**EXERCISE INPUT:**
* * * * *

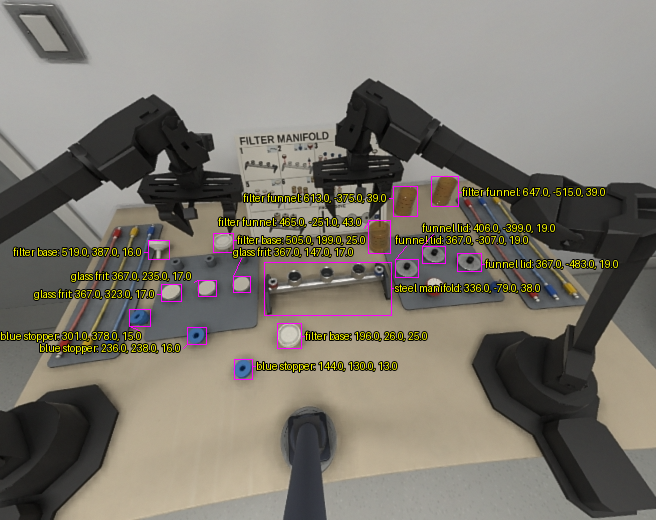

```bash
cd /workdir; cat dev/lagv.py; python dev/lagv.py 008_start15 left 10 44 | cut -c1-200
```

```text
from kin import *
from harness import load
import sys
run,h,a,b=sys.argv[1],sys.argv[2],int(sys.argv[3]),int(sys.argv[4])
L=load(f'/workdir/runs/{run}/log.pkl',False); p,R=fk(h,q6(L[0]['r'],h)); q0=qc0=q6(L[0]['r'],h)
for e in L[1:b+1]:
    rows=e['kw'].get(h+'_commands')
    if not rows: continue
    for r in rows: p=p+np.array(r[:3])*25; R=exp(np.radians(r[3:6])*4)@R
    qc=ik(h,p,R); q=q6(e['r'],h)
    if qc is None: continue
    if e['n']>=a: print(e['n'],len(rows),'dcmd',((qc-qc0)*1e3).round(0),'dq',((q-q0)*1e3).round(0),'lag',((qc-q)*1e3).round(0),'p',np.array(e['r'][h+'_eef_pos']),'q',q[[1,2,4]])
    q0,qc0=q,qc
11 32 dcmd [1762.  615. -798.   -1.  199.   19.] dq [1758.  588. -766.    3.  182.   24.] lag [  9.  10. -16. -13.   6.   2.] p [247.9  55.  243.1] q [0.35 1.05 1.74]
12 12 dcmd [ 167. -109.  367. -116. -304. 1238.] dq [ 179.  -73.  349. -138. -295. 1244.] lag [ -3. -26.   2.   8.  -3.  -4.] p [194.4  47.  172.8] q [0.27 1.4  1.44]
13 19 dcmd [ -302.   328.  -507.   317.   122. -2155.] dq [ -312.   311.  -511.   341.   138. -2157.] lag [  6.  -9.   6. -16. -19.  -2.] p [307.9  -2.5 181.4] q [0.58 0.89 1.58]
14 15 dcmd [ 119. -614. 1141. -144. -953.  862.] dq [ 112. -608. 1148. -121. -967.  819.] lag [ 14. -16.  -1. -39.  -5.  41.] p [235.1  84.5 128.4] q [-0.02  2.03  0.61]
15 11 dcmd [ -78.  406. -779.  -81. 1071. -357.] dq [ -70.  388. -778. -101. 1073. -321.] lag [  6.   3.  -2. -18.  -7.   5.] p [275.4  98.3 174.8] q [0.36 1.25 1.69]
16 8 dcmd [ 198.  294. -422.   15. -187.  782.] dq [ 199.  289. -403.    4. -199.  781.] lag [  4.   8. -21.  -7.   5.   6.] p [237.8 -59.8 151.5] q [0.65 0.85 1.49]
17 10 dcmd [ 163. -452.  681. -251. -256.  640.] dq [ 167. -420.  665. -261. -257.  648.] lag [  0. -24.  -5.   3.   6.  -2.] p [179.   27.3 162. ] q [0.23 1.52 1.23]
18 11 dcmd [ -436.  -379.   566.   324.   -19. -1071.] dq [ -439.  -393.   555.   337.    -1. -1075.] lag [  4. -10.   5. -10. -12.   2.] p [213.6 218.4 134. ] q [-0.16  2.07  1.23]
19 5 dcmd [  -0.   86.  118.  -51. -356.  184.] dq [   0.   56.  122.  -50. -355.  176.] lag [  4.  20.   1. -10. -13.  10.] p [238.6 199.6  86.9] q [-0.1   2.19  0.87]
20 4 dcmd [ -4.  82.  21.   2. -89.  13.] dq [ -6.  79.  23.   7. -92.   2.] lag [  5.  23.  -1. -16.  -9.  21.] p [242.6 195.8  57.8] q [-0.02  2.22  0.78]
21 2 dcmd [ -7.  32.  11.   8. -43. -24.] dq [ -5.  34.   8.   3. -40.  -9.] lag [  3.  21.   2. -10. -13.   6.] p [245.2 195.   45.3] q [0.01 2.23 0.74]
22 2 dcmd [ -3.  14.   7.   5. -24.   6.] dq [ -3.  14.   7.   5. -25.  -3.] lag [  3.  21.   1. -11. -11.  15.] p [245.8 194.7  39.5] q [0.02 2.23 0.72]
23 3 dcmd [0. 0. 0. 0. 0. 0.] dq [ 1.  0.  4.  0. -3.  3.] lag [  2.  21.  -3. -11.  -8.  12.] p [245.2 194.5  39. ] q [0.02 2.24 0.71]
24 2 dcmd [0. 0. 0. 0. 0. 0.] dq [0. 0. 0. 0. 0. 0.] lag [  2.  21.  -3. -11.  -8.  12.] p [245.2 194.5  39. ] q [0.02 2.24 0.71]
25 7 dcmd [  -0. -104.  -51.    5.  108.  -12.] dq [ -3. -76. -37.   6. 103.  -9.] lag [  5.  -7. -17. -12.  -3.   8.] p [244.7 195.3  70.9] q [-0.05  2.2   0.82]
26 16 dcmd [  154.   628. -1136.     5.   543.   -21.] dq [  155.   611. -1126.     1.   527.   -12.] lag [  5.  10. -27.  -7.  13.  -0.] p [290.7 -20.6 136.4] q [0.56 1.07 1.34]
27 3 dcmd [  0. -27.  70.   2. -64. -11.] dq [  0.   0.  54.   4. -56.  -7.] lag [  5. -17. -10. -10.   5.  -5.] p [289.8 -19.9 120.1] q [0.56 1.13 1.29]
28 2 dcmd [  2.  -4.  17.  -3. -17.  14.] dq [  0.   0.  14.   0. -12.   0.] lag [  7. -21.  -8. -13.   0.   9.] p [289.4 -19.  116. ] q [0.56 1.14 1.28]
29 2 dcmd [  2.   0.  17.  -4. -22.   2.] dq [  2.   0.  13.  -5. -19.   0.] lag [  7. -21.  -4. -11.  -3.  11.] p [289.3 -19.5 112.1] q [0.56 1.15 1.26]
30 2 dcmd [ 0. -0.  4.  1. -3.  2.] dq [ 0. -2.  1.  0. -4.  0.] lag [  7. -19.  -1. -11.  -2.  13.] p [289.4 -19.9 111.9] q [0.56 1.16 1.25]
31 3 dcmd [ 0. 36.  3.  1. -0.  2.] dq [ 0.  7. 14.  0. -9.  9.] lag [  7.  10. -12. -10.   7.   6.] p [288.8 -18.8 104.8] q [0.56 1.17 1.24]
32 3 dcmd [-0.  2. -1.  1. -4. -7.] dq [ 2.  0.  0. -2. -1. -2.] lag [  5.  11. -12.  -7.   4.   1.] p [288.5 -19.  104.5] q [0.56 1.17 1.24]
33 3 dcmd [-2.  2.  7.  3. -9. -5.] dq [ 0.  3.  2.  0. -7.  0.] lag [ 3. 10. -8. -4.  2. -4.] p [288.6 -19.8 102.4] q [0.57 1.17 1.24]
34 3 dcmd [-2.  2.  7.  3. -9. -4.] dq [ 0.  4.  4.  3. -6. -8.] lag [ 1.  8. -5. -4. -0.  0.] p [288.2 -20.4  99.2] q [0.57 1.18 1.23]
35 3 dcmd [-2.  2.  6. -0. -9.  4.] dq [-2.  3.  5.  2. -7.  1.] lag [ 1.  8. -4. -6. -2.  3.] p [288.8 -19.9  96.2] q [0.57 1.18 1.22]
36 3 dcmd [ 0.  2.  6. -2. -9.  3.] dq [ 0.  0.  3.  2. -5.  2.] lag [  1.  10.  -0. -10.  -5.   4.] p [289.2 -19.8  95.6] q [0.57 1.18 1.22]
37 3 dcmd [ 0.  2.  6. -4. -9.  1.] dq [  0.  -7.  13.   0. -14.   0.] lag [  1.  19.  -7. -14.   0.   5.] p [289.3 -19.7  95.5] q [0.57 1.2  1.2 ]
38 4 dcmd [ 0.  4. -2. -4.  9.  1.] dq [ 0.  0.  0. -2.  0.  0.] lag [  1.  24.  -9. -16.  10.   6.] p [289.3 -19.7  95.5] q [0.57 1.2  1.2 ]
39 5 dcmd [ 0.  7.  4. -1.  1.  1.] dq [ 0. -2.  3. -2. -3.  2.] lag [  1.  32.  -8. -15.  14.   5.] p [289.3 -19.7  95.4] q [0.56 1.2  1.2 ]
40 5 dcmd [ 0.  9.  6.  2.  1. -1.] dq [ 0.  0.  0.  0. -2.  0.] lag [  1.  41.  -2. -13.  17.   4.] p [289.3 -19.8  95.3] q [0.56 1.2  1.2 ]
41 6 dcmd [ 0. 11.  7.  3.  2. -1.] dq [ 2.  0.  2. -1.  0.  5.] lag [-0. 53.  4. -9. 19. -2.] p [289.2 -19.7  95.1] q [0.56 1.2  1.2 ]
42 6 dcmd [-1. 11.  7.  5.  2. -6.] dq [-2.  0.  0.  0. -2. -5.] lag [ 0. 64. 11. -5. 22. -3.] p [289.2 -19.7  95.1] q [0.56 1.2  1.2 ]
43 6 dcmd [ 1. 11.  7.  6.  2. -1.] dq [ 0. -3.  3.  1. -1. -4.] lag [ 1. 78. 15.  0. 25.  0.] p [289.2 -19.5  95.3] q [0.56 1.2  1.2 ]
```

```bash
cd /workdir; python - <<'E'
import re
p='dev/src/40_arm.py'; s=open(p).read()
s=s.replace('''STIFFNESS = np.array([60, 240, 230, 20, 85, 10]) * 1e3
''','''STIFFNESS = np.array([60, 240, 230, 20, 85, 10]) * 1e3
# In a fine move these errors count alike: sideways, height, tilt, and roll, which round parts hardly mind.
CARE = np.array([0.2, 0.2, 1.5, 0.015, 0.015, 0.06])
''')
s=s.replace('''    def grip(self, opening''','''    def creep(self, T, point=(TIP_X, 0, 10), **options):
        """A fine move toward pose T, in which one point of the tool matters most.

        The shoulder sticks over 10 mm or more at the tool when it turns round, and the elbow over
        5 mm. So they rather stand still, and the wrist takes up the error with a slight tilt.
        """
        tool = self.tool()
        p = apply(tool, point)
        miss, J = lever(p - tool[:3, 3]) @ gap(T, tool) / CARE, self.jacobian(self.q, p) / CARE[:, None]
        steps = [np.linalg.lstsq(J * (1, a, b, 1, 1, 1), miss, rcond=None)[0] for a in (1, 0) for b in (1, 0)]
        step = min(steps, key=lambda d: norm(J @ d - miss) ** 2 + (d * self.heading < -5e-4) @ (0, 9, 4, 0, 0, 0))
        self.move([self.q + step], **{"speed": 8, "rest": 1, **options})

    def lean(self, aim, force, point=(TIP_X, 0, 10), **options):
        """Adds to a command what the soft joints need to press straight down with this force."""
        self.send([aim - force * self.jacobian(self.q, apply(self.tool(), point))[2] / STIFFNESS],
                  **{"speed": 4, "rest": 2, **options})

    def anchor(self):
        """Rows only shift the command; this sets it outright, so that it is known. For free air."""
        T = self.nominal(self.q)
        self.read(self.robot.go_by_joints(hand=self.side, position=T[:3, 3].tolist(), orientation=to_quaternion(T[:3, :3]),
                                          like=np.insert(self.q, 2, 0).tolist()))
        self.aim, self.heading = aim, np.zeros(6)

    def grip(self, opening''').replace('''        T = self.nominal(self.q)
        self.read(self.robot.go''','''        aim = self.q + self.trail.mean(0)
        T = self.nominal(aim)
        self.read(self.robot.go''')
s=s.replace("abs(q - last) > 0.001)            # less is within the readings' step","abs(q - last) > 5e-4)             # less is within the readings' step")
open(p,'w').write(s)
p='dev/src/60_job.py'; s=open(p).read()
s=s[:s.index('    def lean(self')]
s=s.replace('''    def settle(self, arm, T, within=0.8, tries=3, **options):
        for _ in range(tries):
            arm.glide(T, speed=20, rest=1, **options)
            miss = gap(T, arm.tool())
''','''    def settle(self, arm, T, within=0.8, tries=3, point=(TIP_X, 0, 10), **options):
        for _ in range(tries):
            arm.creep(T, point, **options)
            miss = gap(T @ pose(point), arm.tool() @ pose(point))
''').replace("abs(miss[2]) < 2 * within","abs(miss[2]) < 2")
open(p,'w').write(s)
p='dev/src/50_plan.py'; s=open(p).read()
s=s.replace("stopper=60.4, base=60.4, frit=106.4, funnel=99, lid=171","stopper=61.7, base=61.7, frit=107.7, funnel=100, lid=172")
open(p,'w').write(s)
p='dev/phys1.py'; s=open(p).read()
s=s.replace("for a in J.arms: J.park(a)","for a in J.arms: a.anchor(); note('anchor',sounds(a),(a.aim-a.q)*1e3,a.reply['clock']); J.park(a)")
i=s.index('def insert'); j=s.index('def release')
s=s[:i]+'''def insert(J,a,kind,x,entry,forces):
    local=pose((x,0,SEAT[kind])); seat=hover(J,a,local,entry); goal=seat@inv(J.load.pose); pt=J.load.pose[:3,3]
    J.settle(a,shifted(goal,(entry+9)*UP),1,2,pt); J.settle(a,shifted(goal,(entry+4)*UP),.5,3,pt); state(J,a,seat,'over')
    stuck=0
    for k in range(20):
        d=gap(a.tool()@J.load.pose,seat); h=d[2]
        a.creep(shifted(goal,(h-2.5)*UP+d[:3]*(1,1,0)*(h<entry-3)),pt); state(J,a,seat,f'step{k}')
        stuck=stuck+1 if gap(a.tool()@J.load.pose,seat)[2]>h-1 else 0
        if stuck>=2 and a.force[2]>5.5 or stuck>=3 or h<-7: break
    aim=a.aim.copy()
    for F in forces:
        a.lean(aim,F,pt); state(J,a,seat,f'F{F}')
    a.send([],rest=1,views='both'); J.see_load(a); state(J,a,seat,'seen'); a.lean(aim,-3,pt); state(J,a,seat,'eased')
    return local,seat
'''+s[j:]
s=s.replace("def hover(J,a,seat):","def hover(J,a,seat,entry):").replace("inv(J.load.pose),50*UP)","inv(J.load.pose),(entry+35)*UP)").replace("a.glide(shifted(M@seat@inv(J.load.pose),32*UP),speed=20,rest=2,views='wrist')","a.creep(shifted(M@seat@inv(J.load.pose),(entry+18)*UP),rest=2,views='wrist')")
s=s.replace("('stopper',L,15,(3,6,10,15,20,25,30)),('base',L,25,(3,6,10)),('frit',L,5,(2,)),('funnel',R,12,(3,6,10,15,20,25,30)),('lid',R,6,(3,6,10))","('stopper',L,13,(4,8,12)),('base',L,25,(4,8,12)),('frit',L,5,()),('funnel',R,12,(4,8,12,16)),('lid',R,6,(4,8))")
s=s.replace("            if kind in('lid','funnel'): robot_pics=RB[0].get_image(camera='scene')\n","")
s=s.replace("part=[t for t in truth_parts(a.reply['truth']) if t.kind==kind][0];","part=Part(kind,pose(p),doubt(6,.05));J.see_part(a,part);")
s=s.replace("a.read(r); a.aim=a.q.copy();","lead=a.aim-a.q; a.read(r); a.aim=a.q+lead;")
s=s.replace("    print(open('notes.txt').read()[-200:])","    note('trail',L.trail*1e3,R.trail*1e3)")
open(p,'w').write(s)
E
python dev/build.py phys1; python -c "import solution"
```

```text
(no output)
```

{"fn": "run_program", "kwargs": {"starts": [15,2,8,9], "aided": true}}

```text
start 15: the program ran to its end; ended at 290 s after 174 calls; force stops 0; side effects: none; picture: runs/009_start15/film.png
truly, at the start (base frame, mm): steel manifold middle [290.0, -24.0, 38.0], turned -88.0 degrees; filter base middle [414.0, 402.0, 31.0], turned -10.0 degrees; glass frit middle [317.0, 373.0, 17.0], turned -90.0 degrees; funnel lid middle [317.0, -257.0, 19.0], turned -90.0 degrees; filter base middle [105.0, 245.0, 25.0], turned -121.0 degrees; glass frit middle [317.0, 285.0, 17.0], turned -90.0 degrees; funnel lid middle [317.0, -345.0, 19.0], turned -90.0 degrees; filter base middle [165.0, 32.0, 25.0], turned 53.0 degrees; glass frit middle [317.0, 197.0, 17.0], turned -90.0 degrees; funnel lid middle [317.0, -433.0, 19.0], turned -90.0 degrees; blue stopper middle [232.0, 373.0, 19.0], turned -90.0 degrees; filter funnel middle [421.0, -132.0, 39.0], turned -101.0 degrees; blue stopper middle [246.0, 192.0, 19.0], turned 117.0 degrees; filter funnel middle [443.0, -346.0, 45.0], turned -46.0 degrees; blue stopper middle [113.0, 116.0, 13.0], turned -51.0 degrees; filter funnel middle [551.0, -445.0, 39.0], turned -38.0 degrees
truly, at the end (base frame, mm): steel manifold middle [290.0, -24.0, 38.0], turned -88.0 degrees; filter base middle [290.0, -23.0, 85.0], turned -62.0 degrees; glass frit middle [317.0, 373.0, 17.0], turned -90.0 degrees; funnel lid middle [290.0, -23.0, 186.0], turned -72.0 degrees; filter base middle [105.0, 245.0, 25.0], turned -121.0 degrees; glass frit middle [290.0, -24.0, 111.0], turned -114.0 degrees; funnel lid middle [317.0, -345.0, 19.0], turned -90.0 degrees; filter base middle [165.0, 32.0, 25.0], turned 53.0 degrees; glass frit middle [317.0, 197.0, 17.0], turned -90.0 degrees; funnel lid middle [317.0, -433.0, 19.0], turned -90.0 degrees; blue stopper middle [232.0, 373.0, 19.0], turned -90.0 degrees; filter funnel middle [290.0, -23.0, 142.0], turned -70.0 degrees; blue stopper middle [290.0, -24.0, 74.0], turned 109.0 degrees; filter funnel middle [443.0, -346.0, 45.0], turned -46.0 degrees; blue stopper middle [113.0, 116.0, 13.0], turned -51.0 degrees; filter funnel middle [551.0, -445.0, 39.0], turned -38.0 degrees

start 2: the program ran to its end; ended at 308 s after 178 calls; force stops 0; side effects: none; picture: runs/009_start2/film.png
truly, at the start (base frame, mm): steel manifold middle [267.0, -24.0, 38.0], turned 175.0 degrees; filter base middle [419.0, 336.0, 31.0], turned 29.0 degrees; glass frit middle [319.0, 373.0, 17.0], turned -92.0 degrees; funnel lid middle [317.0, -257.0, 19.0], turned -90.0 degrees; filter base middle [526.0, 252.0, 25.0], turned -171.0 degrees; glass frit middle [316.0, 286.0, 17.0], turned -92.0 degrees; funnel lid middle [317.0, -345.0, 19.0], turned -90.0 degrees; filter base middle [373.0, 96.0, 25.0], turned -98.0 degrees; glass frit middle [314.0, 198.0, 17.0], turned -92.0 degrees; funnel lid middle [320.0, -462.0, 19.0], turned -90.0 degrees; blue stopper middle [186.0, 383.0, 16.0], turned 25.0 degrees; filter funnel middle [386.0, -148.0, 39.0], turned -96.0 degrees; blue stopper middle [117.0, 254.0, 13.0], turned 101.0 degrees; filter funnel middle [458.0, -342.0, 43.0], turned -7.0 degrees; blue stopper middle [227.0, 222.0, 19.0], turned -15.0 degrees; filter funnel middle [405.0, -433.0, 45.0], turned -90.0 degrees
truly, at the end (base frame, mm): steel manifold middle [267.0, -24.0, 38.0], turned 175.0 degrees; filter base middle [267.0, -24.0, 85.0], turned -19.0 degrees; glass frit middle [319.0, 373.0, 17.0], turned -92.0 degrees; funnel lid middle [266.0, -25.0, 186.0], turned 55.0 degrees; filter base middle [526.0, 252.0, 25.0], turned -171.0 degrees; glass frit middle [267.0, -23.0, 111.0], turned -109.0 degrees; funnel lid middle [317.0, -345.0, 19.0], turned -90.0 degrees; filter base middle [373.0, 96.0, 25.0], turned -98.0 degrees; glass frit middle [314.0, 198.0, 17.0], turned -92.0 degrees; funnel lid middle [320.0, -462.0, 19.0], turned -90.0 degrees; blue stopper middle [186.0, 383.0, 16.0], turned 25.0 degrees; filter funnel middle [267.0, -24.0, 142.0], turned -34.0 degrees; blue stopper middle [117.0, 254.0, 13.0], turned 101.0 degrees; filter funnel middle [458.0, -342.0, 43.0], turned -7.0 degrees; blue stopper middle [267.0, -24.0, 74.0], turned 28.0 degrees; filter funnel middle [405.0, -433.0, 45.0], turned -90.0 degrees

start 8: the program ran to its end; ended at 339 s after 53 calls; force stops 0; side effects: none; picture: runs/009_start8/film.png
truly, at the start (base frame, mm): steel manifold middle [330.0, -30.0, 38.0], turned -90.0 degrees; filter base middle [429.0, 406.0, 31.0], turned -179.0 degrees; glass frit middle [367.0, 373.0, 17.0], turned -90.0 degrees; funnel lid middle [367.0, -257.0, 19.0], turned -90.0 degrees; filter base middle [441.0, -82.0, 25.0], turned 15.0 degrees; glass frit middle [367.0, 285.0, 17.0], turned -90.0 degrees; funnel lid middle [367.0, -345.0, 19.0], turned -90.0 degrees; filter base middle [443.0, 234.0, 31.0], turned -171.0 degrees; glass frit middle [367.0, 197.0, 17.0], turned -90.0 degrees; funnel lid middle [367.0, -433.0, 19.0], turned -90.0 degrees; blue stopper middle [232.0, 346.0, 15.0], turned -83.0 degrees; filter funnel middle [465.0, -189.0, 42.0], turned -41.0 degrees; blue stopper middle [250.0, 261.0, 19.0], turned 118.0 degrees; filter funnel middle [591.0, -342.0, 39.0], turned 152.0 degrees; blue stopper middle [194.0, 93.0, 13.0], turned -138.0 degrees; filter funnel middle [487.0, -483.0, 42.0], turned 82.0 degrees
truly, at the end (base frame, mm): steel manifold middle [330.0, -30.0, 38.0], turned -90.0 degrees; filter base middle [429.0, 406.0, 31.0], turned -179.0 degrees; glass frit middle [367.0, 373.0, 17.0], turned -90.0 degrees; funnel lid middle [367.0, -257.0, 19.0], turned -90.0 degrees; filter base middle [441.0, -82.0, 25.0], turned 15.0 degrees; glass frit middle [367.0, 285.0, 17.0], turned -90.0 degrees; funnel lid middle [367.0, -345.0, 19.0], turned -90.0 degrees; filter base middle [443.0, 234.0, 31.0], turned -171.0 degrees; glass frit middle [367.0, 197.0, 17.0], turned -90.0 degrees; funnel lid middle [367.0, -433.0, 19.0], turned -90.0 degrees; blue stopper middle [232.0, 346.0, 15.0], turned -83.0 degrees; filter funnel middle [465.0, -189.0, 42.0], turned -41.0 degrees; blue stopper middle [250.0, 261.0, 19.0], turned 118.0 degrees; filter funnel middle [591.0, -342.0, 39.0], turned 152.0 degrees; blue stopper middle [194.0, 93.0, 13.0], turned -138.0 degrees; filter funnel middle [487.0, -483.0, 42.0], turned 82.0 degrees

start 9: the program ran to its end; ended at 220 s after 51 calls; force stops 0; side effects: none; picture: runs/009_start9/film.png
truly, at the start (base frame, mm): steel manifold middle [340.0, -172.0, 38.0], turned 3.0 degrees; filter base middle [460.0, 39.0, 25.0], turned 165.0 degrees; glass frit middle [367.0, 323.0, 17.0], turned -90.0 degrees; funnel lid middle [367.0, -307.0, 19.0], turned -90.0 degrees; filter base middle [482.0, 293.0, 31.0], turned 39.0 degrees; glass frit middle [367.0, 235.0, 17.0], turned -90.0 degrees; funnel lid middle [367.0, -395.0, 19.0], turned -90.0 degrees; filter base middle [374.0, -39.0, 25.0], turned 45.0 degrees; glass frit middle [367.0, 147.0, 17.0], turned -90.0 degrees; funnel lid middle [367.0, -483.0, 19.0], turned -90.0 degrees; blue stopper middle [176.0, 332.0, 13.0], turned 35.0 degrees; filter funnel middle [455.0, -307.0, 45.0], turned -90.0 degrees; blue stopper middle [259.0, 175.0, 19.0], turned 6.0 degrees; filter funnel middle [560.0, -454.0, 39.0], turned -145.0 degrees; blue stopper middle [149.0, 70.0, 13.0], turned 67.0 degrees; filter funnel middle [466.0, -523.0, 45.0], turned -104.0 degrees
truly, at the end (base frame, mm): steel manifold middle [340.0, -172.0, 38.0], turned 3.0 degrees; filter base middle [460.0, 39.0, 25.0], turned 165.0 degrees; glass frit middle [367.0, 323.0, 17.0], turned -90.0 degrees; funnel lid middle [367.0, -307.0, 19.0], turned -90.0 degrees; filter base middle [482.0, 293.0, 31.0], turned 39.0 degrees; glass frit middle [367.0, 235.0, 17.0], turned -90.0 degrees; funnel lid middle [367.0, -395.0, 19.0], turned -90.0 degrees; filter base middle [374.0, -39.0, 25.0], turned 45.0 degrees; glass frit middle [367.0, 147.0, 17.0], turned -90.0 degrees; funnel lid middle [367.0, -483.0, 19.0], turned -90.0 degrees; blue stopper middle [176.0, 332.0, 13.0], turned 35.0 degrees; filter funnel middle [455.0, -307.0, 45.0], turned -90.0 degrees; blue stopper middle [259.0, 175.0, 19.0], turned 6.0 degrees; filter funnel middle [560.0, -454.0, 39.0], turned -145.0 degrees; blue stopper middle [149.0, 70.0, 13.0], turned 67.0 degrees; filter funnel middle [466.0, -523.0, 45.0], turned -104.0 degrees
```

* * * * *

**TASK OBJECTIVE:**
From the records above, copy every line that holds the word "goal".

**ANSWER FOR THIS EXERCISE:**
    local=pose((x,0,SEAT[kind])); seat=hover(J,a,local,entry); goal=seat@inv(J.load.pose); pt=J.load.pose[:3,3]
    J.settle(a,shifted(goal,(entry+9)*UP),1,2,pt); J.settle(a,shifted(goal,(entry+4)*UP),.5,3,pt); state(J,a,seat,'over')
        a.creep(shifted(goal,(h-2.5)*UP+d[:3]*(1,1,0)*(h<entry-3)),pt); state(J,a,seat,f'step{k}')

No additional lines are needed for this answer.